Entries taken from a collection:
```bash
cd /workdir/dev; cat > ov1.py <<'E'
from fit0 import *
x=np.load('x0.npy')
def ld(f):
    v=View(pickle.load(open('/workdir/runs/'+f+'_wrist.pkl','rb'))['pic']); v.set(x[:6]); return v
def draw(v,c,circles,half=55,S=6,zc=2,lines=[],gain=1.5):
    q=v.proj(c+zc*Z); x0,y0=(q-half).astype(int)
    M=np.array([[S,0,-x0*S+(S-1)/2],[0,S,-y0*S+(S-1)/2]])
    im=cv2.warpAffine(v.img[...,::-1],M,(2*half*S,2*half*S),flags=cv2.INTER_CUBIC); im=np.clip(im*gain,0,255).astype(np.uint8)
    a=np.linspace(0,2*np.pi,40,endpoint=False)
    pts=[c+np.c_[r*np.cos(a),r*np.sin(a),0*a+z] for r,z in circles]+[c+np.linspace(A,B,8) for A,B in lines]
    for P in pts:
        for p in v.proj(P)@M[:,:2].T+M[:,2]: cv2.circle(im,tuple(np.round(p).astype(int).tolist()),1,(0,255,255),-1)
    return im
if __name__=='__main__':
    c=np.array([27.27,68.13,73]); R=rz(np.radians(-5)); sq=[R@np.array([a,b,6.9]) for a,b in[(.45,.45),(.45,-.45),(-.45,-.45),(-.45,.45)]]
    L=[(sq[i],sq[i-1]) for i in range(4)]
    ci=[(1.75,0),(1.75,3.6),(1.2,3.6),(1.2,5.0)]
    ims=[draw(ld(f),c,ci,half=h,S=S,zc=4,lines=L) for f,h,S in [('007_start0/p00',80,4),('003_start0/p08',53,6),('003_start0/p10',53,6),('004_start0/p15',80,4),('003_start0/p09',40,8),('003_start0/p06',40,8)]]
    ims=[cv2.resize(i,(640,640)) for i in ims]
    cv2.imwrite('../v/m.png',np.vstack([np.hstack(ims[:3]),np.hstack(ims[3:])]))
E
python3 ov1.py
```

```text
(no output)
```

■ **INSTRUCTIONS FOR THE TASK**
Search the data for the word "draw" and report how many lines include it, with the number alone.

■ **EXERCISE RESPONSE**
2